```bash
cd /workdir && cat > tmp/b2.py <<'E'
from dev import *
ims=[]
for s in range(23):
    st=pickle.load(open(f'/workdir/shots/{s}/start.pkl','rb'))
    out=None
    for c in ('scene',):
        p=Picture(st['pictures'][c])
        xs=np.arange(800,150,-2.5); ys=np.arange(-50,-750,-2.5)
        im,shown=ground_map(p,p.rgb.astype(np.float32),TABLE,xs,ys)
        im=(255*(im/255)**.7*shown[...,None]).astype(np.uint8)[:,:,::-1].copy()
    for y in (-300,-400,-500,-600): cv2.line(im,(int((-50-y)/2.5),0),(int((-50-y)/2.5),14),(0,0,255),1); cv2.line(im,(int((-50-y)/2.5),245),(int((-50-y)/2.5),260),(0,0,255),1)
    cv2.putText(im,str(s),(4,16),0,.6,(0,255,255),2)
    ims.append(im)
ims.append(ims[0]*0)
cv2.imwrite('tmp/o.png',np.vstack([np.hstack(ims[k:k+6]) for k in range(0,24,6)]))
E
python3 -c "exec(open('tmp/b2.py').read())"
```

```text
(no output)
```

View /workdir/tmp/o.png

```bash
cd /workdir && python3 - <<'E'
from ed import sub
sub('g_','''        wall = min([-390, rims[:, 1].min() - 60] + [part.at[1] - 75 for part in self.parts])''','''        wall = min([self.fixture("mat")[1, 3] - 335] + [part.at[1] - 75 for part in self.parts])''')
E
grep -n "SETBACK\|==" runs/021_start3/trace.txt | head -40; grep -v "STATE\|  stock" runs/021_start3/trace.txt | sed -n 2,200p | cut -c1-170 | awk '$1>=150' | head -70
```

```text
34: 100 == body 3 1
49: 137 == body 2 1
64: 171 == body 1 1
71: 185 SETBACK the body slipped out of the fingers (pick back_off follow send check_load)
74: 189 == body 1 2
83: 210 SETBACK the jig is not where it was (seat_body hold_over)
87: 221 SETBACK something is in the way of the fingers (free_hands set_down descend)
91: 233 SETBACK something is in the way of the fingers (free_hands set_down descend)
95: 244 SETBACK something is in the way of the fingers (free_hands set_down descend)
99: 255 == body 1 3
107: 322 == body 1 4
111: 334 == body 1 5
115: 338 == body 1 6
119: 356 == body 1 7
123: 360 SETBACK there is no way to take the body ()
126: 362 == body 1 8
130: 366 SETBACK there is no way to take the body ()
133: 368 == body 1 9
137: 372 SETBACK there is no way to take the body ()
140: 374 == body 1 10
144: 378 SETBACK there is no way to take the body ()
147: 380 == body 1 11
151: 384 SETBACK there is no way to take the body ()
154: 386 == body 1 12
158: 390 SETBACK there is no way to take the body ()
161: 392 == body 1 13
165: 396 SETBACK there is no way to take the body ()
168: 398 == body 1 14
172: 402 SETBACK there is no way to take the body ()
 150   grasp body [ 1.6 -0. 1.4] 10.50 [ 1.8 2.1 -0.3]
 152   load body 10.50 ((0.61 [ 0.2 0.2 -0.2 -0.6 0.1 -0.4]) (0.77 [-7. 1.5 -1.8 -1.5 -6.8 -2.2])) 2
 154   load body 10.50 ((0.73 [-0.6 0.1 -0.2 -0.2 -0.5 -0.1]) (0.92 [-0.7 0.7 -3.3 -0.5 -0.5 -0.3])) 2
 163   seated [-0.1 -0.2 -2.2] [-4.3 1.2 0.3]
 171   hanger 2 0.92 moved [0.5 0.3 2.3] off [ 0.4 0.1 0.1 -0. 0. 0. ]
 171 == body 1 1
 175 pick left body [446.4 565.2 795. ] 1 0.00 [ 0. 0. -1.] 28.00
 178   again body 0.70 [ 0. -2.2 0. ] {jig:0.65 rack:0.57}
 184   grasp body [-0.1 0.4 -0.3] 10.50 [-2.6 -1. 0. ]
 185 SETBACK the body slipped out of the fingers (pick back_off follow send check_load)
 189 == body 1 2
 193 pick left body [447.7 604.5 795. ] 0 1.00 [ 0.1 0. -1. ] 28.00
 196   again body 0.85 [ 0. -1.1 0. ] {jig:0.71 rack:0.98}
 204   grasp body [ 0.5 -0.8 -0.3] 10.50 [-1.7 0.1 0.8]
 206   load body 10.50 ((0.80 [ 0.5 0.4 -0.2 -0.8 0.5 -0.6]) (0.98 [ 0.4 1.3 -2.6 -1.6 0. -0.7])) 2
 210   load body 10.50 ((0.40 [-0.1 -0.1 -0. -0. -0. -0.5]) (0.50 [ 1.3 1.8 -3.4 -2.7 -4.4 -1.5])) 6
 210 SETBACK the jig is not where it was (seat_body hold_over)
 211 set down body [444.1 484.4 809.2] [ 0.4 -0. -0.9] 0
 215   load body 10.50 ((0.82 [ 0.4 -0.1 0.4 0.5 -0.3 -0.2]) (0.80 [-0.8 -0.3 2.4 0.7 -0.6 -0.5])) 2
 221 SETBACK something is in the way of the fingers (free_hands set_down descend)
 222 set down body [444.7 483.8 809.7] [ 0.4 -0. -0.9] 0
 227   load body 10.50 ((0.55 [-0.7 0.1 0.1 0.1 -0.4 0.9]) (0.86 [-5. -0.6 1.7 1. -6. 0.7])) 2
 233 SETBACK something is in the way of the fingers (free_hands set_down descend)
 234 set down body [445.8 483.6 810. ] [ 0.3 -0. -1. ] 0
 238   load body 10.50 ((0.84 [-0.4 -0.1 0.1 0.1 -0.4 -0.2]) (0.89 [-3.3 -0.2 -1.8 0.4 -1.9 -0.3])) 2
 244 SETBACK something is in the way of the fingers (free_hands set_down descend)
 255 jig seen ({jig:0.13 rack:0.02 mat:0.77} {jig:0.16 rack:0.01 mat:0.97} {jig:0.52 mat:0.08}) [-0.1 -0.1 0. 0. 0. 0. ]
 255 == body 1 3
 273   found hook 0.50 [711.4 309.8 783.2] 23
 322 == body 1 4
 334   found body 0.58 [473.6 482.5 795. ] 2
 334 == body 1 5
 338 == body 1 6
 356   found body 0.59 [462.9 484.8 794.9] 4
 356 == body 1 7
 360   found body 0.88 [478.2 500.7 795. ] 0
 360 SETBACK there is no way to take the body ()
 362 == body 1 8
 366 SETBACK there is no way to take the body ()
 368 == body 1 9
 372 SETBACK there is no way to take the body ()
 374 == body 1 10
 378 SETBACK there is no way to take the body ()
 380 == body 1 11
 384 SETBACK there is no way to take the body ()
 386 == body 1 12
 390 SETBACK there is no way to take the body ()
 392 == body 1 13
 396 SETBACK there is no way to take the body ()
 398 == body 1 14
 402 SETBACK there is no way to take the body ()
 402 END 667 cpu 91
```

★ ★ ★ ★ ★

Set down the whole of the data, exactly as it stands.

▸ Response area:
```bash
cd /workdir && cat > tmp/b2.py <<'E'
from dev import *
ims=[]
for s in range(23):
    st=pickle.load(open(f'/workdir/shots/{s}/start.pkl','rb'))
    out=None
    for c in ('scene',):
        p=Picture(st['pictures'][c])
        xs=np.arange(800,150,-2.5); ys=np.arange(-50,-750,-2.5)
        im,shown=ground_map(p,p.rgb.astype(np.float32),TABLE,xs,ys)
        im=(255*(im/255)**.7*shown[...,None]).astype(np.uint8)[:,:,::-1].copy()
    for y in (-300,-400,-500,-600): cv2.line(im,(int((-50-y)/2.5),0),(int((-50-y)/2.5),14),(0,0,255),1); cv2.line(im,(int((-50-y)/2.5),245),(int((-50-y)/2.5),260),(0,0,255),1)
    cv2.putText(im,str(s),(4,16),0,.6,(0,255,255),2)
    ims.append(im)
ims.append(ims[0]*0)
cv2.imwrite('tmp/o.png',np.vstack([np.hstack(ims[k:k+6]) for k in range(0,24,6)]))
E
python3 -c "exec(open('tmp/b2.py').read())"
```

```text
(no output)
```

View /workdir/tmp/o.png

```bash
cd /workdir && python3 - <<'E'
from ed import sub
sub('g_','''        wall = min([-390, rims[:, 1].min() - 60] + [part.at[1] - 75 for part in self.parts])''','''        wall = min([self.fixture("mat")[1, 3] - 335] + [part.at[1] - 75 for part in self.parts])''')
E
grep -n "SETBACK\|==" runs/021_start3/trace.txt | head -40; grep -v "STATE\|  stock" runs/021_start3/trace.txt | sed -n 2,200p | cut -c1-170 | awk '$1>=150' | head -70
```

```text
34: 100 == body 3 1
49: 137 == body 2 1
64: 171 == body 1 1
71: 185 SETBACK the body slipped out of the fingers (pick back_off follow send check_load)
74: 189 == body 1 2
83: 210 SETBACK the jig is not where it was (seat_body hold_over)
87: 221 SETBACK something is in the way of the fingers (free_hands set_down descend)
91: 233 SETBACK something is in the way of the fingers (free_hands set_down descend)
95: 244 SETBACK something is in the way of the fingers (free_hands set_down descend)
99: 255 == body 1 3
107: 322 == body 1 4
111: 334 == body 1 5
115: 338 == body 1 6
119: 356 == body 1 7
123: 360 SETBACK there is no way to take the body ()
126: 362 == body 1 8
130: 366 SETBACK there is no way to take the body ()
133: 368 == body 1 9
137: 372 SETBACK there is no way to take the body ()
140: 374 == body 1 10
144: 378 SETBACK there is no way to take the body ()
147: 380 == body 1 11
151: 384 SETBACK there is no way to take the body ()
154: 386 == body 1 12
158: 390 SETBACK there is no way to take the body ()
161: 392 == body 1 13
165: 396 SETBACK there is no way to take the body ()
168: 398 == body 1 14
172: 402 SETBACK there is no way to take the body ()
 150   grasp body [ 1.6 -0. 1.4] 10.50 [ 1.8 2.1 -0.3]
 152   load body 10.50 ((0.61 [ 0.2 0.2 -0.2 -0.6 0.1 -0.4]) (0.77 [-7. 1.5 -1.8 -1.5 -6.8 -2.2])) 2
 154   load body 10.50 ((0.73 [-0.6 0.1 -0.2 -0.2 -0.5 -0.1]) (0.92 [-0.7 0.7 -3.3 -0.5 -0.5 -0.3])) 2
 163   seated [-0.1 -0.2 -2.2] [-4.3 1.2 0.3]
 171   hanger 2 0.92 moved [0.5 0.3 2.3] off [ 0.4 0.1 0.1 -0. 0. 0. ]
 171 == body 1 1
 175 pick left body [446.4 565.2 795. ] 1 0.00 [ 0. 0. -1.] 28.00
 178   again body 0.70 [ 0. -2.2 0. ] {jig:0.65 rack:0.57}
 184   grasp body [-0.1 0.4 -0.3] 10.50 [-2.6 -1. 0. ]
 185 SETBACK the body slipped out of the fingers (pick back_off follow send check_load)
 189 == body 1 2
 193 pick left body [447.7 604.5 795. ] 0 1.00 [ 0.1 0. -1. ] 28.00
 196   again body 0.85 [ 0. -1.1 0. ] {jig:0.71 rack:0.98}
 204   grasp body [ 0.5 -0.8 -0.3] 10.50 [-1.7 0.1 0.8]
 206   load body 10.50 ((0.80 [ 0.5 0.4 -0.2 -0.8 0.5 -0.6]) (0.98 [ 0.4 1.3 -2.6 -1.6 0. -0.7])) 2
 210   load body 10.50 ((0.40 [-0.1 -0.1 -0. -0. -0. -0.5]) (0.50 [ 1.3 1.8 -3.4 -2.7 -4.4 -1.5])) 6
 210 SETBACK the jig is not where it was (seat_body hold_over)
 211 set down body [444.1 484.4 809.2] [ 0.4 -0. -0.9] 0
 215   load body 10.50 ((0.82 [ 0.4 -0.1 0.4 0.5 -0.3 -0.2]) (0.80 [-0.8 -0.3 2.4 0.7 -0.6 -0.5])) 2
 221 SETBACK something is in the way of the fingers (free_hands set_down descend)
 222 set down body [444.7 483.8 809.7] [ 0.4 -0. -0.9] 0
 227   load body 10.50 ((0.55 [-0.7 0.1 0.1 0.1 -0.4 0.9]) (0.86 [-5. -0.6 1.7 1. -6. 0.7])) 2
 233 SETBACK something is in the way of the fingers (free_hands set_down descend)
 234 set down body [445.8 483.6 810. ] [ 0.3 -0. -1. ] 0
 238   load body 10.50 ((0.84 [-0.4 -0.1 0.1 0.1 -0.4 -0.2]) (0.89 [-3.3 -0.2 -1.8 0.4 -1.9 -0.3])) 2
 244 SETBACK something is in the way of the fingers (free_hands set_down descend)
 255 jig seen ({jig:0.13 rack:0.02 mat:0.77} {jig:0.16 rack:0.01 mat:0.97} {jig:0.52 mat:0.08}) [-0.1 -0.1 0. 0. 0. 0. ]
 255 == body 1 3
 273   found hook 0.50 [711.4 309.8 783.2] 23
 322 == body 1 4
 334   found body 0.58 [473.6 482.5 795. ] 2
 334 == body 1 5
 338 == body 1 6
 356   found body 0.59 [462.9 484.8 794.9] 4
 356 == body 1 7
 360   found body 0.88 [478.2 500.7 795. ] 0
 360 SETBACK there is no way to take the body ()
 362 == body 1 8
 366 SETBACK there is no way to take the body ()
 368 == body 1 9
 372 SETBACK there is no way to take the body ()
 374 == body 1 10
 378 SETBACK there is no way to take the body ()
 380 == body 1 11
 384 SETBACK there is no way to take the body ()
 386 == body 1 12
 390 SETBACK there is no way to take the body ()
 392 == body 1 13
 396 SETBACK there is no way to take the body ()
 398 == body 1 14
 402 SETBACK there is no way to take the body ()
 402 END 667 cpu 91
```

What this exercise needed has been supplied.